Да, много ценного содержат эти неизвестные материалы для будущей биографии Ф. И. Шаляпина и для нашего представления о его отношении к Советской России и его положении на чужбине.
Кстати, потом выяснилось, что эти реликвии оставались во время войны без призора, часть из них была сложена в мешок и взята на сохранение Ленинградским театральным музеем.
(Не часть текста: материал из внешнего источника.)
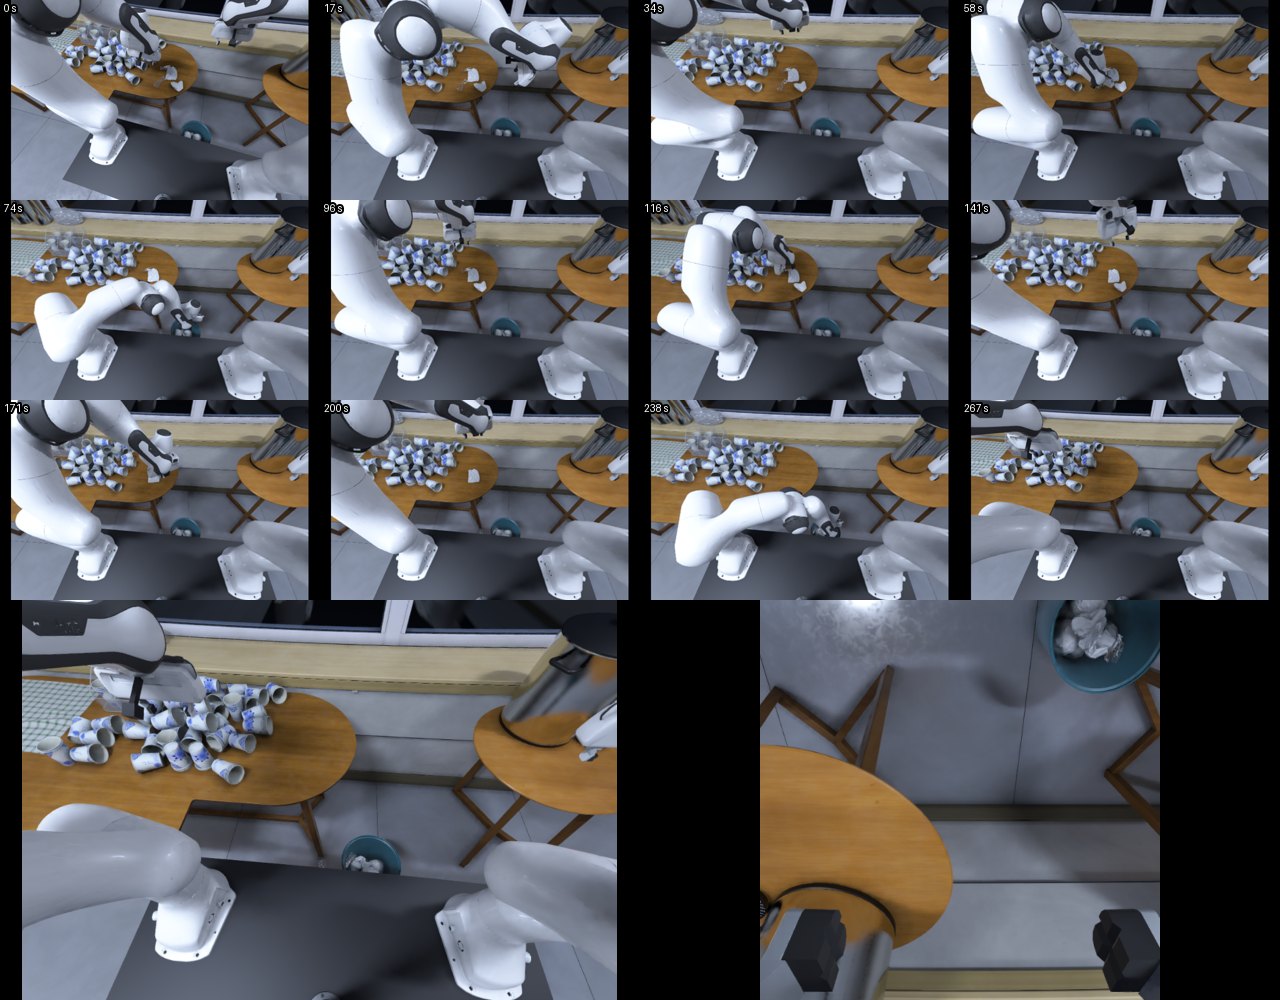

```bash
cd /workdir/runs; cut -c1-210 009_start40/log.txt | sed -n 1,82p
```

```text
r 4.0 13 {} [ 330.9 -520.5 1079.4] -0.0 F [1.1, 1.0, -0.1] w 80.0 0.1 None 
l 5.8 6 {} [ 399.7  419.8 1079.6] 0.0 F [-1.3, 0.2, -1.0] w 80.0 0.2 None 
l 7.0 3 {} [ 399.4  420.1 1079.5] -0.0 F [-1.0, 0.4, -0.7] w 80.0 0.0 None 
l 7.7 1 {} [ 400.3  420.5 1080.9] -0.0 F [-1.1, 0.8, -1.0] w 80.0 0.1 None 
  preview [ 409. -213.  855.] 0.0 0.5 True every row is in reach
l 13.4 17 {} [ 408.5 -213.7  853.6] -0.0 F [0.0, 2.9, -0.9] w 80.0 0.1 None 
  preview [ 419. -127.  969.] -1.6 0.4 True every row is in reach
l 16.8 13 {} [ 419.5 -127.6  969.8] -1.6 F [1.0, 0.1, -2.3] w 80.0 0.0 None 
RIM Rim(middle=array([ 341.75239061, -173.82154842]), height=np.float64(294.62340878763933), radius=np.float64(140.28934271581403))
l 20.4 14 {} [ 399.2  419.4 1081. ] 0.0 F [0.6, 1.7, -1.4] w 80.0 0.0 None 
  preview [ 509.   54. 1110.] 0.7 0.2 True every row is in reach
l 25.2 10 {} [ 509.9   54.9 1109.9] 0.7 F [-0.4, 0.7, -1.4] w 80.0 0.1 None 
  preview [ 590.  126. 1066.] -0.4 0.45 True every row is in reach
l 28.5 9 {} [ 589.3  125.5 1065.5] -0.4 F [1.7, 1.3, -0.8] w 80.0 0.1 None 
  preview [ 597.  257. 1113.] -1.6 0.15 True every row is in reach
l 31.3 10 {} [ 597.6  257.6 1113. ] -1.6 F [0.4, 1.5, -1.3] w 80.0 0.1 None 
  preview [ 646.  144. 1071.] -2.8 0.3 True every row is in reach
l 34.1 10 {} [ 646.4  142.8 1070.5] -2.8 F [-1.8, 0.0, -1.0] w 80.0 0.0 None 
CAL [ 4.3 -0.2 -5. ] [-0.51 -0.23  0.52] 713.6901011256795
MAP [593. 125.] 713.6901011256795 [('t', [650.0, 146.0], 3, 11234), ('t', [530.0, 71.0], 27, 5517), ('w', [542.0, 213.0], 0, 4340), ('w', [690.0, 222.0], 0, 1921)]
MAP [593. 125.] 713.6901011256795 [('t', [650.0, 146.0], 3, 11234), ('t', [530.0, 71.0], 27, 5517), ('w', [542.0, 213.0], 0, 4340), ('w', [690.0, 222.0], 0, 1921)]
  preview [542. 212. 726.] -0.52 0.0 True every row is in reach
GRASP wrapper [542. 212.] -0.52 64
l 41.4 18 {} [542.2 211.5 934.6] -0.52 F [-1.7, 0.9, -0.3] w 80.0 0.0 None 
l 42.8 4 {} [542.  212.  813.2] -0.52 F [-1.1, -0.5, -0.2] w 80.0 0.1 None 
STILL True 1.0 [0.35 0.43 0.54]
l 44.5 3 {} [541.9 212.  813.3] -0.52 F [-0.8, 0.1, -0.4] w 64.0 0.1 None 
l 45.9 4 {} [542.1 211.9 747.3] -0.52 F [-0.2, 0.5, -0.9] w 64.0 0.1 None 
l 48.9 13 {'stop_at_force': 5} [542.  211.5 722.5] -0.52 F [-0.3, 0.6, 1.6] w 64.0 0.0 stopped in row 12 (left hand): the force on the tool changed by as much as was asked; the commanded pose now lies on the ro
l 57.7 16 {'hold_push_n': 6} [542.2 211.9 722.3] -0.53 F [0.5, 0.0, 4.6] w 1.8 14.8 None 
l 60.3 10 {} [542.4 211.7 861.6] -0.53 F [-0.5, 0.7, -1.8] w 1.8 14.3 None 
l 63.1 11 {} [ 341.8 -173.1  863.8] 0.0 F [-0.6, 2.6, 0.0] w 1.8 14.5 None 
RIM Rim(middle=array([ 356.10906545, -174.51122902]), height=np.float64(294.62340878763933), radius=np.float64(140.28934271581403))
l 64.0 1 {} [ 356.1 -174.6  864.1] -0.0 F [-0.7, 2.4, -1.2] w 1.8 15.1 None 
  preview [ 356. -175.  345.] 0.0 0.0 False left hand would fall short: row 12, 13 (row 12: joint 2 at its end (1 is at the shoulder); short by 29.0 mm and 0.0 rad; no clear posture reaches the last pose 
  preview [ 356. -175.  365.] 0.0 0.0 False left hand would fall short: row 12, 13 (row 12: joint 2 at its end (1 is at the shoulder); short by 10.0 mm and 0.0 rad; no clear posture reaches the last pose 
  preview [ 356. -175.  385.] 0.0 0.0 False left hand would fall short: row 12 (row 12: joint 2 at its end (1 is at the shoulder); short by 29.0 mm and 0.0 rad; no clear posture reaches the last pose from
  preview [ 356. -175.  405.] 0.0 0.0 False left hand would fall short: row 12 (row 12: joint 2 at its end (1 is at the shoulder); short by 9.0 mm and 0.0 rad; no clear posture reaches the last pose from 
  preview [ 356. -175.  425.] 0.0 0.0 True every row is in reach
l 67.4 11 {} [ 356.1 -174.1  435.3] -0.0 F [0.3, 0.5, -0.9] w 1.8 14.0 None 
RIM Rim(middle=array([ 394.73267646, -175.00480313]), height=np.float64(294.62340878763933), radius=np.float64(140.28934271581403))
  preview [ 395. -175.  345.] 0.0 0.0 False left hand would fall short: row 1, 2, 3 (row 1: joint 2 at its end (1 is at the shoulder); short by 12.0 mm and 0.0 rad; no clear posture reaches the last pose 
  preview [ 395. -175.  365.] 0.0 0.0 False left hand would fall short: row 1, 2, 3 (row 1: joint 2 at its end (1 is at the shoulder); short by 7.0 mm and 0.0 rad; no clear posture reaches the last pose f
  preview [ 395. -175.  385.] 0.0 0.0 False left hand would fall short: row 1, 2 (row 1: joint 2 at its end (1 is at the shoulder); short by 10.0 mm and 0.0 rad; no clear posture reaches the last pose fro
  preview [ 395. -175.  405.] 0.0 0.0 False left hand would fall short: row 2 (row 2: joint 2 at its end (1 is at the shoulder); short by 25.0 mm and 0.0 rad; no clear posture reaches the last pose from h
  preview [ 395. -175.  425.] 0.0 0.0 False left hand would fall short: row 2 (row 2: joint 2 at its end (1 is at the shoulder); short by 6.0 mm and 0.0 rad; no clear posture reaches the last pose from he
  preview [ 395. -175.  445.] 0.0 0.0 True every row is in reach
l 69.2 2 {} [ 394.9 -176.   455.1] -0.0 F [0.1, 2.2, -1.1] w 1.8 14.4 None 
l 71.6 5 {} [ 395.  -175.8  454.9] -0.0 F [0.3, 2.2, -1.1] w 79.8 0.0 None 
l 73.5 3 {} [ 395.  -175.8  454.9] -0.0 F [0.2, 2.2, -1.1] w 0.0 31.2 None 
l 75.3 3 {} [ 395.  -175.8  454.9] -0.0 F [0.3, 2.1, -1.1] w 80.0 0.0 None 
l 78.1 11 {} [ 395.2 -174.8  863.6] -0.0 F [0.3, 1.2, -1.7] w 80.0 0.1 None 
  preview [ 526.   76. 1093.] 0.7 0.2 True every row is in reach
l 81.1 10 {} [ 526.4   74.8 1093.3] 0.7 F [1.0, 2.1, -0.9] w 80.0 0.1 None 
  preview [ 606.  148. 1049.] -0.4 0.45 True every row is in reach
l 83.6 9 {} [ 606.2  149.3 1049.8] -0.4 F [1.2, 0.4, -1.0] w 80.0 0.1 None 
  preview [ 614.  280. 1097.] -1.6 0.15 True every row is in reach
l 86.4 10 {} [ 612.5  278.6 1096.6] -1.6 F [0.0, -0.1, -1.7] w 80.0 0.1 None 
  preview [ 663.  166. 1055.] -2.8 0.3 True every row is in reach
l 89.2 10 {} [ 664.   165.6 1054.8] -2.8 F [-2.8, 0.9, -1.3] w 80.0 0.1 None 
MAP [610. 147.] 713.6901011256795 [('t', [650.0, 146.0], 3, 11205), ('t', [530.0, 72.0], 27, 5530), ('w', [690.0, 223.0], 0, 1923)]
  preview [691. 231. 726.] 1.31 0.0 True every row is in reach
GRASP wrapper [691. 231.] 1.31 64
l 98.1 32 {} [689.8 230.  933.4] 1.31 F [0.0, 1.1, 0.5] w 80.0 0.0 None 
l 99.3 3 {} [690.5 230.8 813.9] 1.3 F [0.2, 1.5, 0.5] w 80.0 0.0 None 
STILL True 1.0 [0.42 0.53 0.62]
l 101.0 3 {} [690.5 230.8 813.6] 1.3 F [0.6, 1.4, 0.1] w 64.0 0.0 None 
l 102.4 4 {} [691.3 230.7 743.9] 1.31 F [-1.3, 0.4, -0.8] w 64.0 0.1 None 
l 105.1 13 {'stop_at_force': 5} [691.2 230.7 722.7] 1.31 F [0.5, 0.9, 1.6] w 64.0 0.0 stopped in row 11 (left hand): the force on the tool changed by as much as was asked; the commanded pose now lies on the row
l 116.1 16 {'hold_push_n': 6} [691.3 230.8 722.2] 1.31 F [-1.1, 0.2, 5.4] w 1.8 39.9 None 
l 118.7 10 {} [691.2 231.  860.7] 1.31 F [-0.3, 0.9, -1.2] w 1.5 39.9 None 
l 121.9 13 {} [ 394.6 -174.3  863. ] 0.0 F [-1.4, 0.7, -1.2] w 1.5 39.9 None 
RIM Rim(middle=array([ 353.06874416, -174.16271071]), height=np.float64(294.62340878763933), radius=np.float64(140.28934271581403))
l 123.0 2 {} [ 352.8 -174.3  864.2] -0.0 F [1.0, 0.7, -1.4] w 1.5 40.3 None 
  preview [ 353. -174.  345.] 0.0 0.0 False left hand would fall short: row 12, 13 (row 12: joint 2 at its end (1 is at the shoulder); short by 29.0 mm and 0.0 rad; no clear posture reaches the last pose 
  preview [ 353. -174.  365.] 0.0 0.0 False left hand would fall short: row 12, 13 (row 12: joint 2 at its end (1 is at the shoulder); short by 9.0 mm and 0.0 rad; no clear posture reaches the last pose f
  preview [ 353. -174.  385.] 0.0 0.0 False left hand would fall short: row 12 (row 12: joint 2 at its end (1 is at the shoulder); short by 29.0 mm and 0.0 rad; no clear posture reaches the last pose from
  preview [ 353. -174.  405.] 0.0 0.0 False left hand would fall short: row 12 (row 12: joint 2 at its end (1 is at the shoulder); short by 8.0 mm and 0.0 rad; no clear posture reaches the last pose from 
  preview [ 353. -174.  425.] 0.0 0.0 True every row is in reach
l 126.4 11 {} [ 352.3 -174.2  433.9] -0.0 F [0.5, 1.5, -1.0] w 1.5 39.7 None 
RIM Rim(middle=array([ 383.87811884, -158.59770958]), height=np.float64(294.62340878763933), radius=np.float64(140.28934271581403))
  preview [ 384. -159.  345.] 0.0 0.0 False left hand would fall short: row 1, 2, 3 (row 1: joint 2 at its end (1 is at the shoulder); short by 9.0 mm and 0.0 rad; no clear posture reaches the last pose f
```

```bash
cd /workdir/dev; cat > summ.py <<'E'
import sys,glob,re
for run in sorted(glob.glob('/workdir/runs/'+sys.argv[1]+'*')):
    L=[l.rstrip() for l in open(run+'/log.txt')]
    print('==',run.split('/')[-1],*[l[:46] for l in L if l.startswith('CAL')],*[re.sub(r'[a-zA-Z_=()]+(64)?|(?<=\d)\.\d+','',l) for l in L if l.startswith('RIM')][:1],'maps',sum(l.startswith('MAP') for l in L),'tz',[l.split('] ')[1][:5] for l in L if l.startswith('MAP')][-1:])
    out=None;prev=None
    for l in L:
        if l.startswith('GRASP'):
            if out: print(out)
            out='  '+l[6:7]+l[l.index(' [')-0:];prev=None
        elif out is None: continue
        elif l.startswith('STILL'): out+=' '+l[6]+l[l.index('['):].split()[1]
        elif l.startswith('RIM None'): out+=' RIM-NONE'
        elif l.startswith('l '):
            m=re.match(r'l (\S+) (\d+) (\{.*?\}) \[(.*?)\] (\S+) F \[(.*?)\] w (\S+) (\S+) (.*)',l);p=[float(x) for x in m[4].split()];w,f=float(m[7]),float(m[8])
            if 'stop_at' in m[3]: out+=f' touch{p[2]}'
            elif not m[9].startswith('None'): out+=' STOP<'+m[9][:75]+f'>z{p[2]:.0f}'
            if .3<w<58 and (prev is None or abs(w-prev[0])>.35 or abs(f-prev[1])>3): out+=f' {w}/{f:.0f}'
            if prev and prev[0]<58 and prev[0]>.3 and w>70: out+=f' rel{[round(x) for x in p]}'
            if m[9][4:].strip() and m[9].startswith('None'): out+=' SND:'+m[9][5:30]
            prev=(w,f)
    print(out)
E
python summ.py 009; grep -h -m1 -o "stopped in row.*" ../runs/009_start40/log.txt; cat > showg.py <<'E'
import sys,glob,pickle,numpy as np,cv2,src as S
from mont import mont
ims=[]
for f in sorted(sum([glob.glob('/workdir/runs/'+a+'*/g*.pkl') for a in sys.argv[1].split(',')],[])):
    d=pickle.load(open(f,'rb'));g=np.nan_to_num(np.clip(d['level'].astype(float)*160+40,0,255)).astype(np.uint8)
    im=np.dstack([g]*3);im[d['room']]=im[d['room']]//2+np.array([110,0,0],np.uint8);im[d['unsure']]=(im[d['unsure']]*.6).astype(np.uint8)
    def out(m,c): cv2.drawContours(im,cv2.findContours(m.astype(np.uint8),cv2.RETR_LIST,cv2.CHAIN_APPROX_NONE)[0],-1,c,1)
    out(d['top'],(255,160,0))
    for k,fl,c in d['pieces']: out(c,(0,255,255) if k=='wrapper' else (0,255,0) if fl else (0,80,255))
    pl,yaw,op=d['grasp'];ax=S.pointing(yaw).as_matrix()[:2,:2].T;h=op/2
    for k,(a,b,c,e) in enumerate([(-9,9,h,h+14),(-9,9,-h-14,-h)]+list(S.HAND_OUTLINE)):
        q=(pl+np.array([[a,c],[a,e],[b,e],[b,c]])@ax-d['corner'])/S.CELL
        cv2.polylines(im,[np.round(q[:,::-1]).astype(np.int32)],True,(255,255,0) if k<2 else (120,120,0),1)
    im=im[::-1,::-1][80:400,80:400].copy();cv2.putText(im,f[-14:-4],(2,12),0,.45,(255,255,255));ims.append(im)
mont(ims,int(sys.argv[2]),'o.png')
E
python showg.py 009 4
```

После войны вещи снова вернулись в шаляпинскую квартиру. По мнению А. Ф. Синицына, их место – в будущем музее Ф. И. Шаляпина. Я с ним согласен, но советую до времени передать их в Ленинградский театральный музей и печатаю в «Литературной газете» (1964, 29 февраля, № 26) статью «Что хранится на улице Графтио?». Синицын передает документы и вещи Шаляпина безвозмездно, материалы же дворищинского архива музей приобретает за деньги[3]. Долго спустя после этого по телевидению была показана передача из квартиры Шаляпина, а тексты, мною уже напечатанные, объявляются вновь открытыми в одном из журналов и в третий раз «открываются» на страницах одной из газет. Имя автора этих недобросовестных публикаций… Впрочем, к чему оно – это случайное имя рядом с бессмертным именем – Федор Шаляпин!